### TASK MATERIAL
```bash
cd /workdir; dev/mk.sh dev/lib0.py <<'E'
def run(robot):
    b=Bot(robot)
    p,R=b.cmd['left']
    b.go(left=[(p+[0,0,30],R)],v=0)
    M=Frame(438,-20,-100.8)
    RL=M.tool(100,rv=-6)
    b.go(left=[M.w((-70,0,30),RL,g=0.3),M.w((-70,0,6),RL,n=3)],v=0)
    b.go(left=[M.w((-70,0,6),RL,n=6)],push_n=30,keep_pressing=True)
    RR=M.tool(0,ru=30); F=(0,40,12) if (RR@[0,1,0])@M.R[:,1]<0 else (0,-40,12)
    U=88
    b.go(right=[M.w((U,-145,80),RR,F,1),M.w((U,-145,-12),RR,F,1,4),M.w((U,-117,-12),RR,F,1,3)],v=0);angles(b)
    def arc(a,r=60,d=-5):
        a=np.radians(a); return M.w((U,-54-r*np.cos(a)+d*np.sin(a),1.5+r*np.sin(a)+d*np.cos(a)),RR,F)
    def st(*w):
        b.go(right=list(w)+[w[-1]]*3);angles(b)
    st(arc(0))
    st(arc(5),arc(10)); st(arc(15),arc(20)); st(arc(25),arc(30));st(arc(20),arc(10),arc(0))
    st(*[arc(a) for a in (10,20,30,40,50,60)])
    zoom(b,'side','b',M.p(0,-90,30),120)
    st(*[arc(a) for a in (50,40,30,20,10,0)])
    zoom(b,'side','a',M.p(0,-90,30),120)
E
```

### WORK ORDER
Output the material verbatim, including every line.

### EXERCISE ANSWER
```bash
cd /workdir; dev/mk.sh dev/lib0.py <<'E'
def run(robot):
    b=Bot(robot)
    p,R=b.cmd['left']
    b.go(left=[(p+[0,0,30],R)],v=0)
    M=Frame(438,-20,-100.8)
    RL=M.tool(100,rv=-6)
    b.go(left=[M.w((-70,0,30),RL,g=0.3),M.w((-70,0,6),RL,n=3)],v=0)
    b.go(left=[M.w((-70,0,6),RL,n=6)],push_n=30,keep_pressing=True)
    RR=M.tool(0,ru=30); F=(0,40,12) if (RR@[0,1,0])@M.R[:,1]<0 else (0,-40,12)
    U=88
    b.go(right=[M.w((U,-145,80),RR,F,1),M.w((U,-145,-12),RR,F,1,4),M.w((U,-117,-12),RR,F,1,3)],v=0);angles(b)
    def arc(a,r=60,d=-5):
        a=np.radians(a); return M.w((U,-54-r*np.cos(a)+d*np.sin(a),1.5+r*np.sin(a)+d*np.cos(a)),RR,F)
    def st(*w):
        b.go(right=list(w)+[w[-1]]*3);angles(b)
    st(arc(0))
    st(arc(5),arc(10)); st(arc(15),arc(20)); st(arc(25),arc(30));st(arc(20),arc(10),arc(0))
    st(*[arc(a) for a in (10,20,30,40,50,60)])
    zoom(b,'side','b',M.p(0,-90,30),120)
    st(*[arc(a) for a in (50,40,30,20,10,0)])
    zoom(b,'side','a',M.p(0,-90,30),120)
E
```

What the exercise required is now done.